Babá e bagunça

No primeiro dia, eu estava na porta do prédio com a Cleide esperando os bebês e a perua. No segundo dia, vim para casa cedo, mas fiquei no apartamento enquanto a Cleide desceu sozinha para esperá-los. No terceiro dia que tinha uma reunião que terminaria às 18h e pouco e seria a primeira oportunidade para testar se todo o esquema tinha dado certo.

Antes de sair para ir para escola nesse dia, eu expliquei que eles iriam voltar de perua e que a Cleide estariam esperando os dois em casa. Que eles tinham que obedecer a Cleide e fazer tudo como fazem com a mamãe. No carro, retomei a conversa:

– Quem vai voltar de perua?

– Eu!

– Quem vai estar em casa esperando vocês chegarem?

– A Cleide!

– O que vocês vão fazer com a Cleide quando chegarem? (eu esperava uma resposta do tipo: “tomar leite”, “comer fruta”, “tomar banho”, “escovar os dentes”, ou algo assim)

– Bagunça!

Não. Não. Não. Nesse momento eu desenvolvi uma fobia. Medo de ter dois pestinhas que assustam todas as babás (acho que já vi um filme assim, não existe?).

Passei o dia mentalizando “Cleide, por favor, seja forte, não deixe os dois dominarem você”. Só liguei para ela para ter certeza que ela tinha chegado em casa para trabalhar e resolvi conferir o resultado da experiência só quando entrasse em casa.

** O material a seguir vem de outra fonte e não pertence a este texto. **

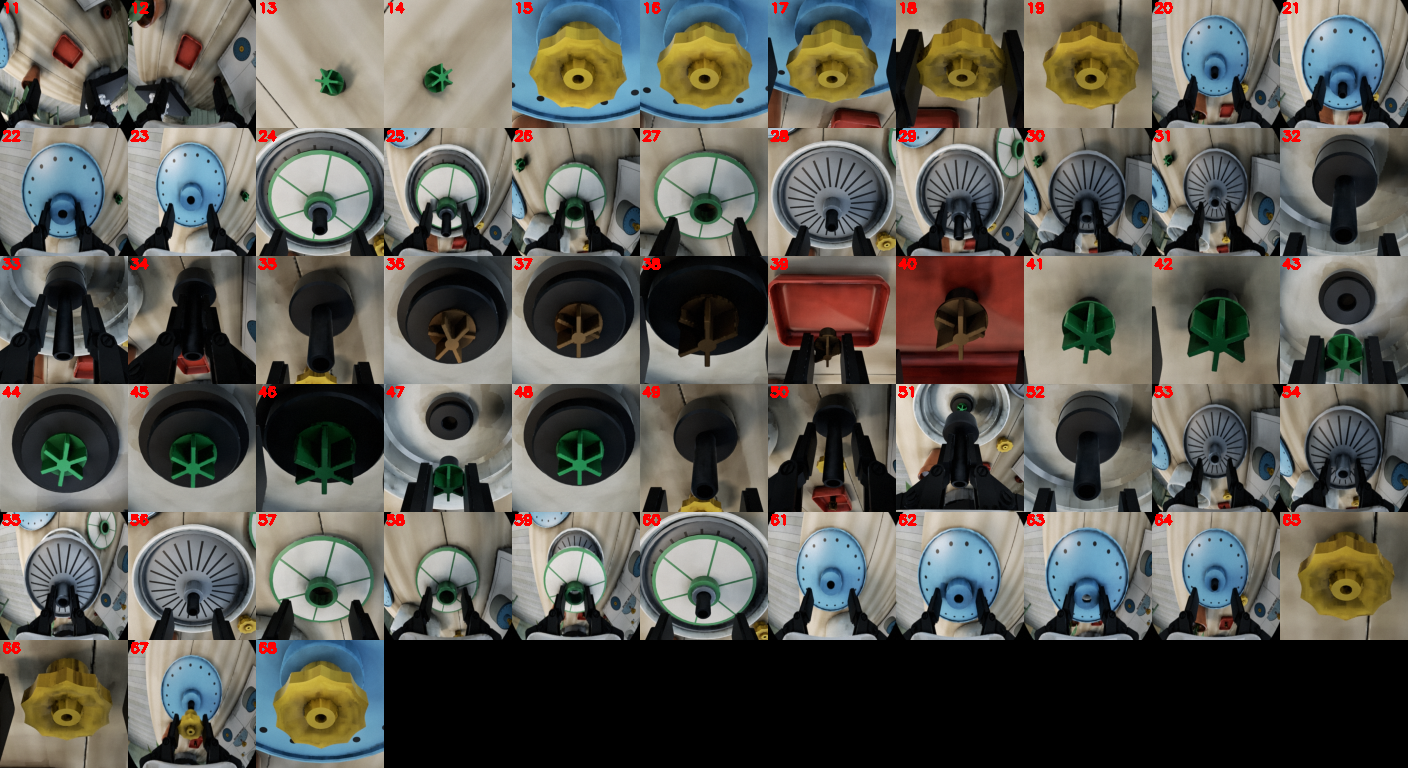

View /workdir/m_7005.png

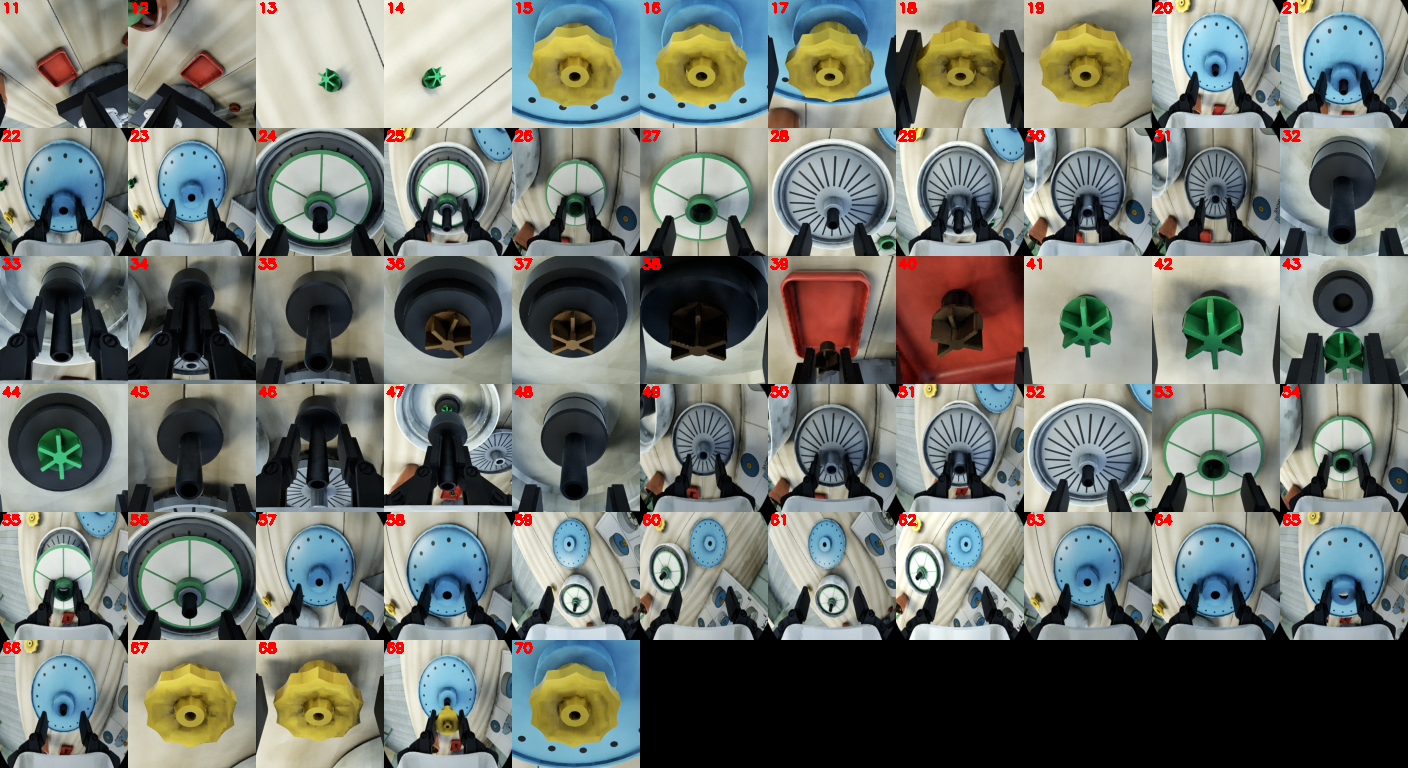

E passei o dia em um uorquixópi com um cliente, pensando na Cleide me dizendo: “eu só tenho medo mesmo de ter que dar banho nos dois sozinha”. O cliente discutia o novo maindiséti para entender seus clientes, e eu só pensava em como alguém pode achar difícil dar banho em duas crianças ao mesmo tempo. É tão fácil, pô. Liga o chuveiro, espera a água esquentar, tira a roupa da criança, pede para ela não fazer xixi ou cocô no chão (não desfraldei, às vezes dá nisso), molha a criança, lava o cabelo com xampu, enxágua, lava o corpo com sabonete, enxágua, passa condicionador no cabelo, enxágua, toma cuidado o tempo todo para a criança não escorregar no chão molhado e cair e bater a cabeça no chão e morrer, desliga o chuveiro, embrulha na toalha e enxuga. Ao mesmo tempo, presta atenção na criança que ficou do lado de fora do box, porque ela vai estar fazendo algumas das alternativas a seguir: 1) subindo no vaso e dando descarga, 2) subindo no vaso, abrindo a torneira da pia e se molhando inteira, 3) subindo na pia e tentando suicídio infantil, 4) puxando o rolo de papel higiênico e encenando aquela propaganda dos anos 80, 5) abrindo a tampa do vaso e pulando de cabeça lá dentro, 6) abrindo o armário ou gavetas e tirando todas as coisas para fora – o que inclui engolir produtos de higiene pessoal, 7) abrindo o cesto de lixo e brincando com papel higiênico usado, 8) brincando com alguma coisa que mamãe deu para ela se distrair (mas essa cena eu nunca vi). Quanto terminar, inverte as crianças e repete tudo isso só mais uma vez.

Eu me segurei e resolvi não ficar ligando para atormentar a moça – mais do que os dois já deviam estar atormentando – para fazer perguntas bobas do tipo: “você conseguiu subir com dois bebês e duas mochilas?”, “você conseguiu fazer os dois sentarem nos cadeirões para comer uma fruta?” ou “promete que não foge e não larga os dois sozinhos em casa até eu chegar?”.

Peguei trânsito. Cheguei ansiosa. Abri a porta da sala e entrei correndo. Encontrei os três sentados no chão do quarto, brincando, e foi muito legal. Foi muito legal porque ultimamente eles vinham me recebendo na escola com um ar de “mas já, mãe? não posso brincar mais um pouco aqui?” e sempre um ou outro entrava no carro fazendo birra. Ontem quando cheguei eles abriram sorrisos imensos e vieram me abraçar. Pediram para eu sentar para brincar também. A Cleide estava sorrindo também, então acho que ela não teve pensamentos suicidas.

Fiquei com eles até a hora de dormir e depois também fui pra cama. Feliz.